Make sure that the "clock count" signal is not being used as an actual clock into the counter. You want to use it as a "count enable". The clock into the counter should be the same 25.13 MHz clock that you used elsewhere.

Another issue worth keeping an eye on... When an encoder is not moving, sometimes it can get stuck in a sort of in between state. What you'll see is that either the A or B input could toggle back and forth somewhat quickly. In a properly designed system this shouldn't be an issue (you'll just see the count quickly change between two adjacent values). You might also see the equivalent of switch bounce on A and B as it changes value. Some quadrature encoders use mechanical switches, but even optical encoders could have something similar.

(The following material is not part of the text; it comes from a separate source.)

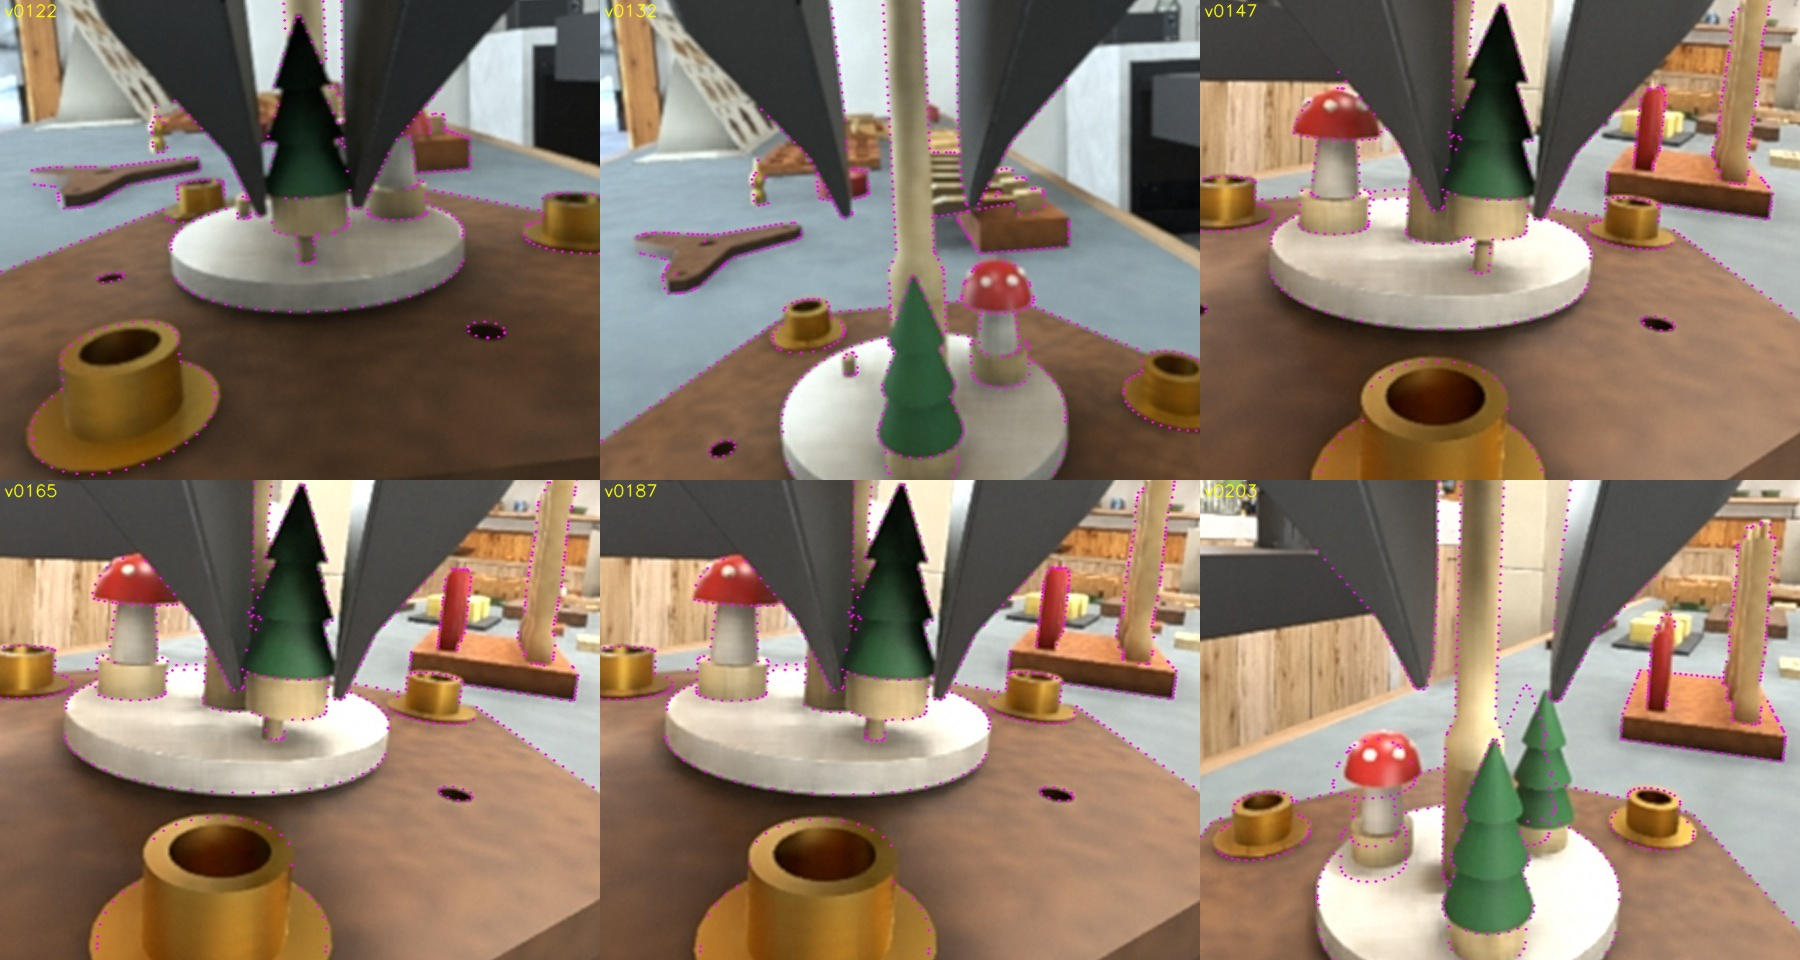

But this design requires that A and B do not change quickly. The inputs need to be at a constant value for 2 or 3 clocks before they are allowed to change. If this requirement is violated then it will not work correctly. I haven't done the work to figure out exactly how it will behave, but having it not count correctly is probable.

When I've done quadrature decoders, I've always done it more with a state machine than how you've done it here. Yours is fine, provided that you meet all the requirements, but there are better ways to do it.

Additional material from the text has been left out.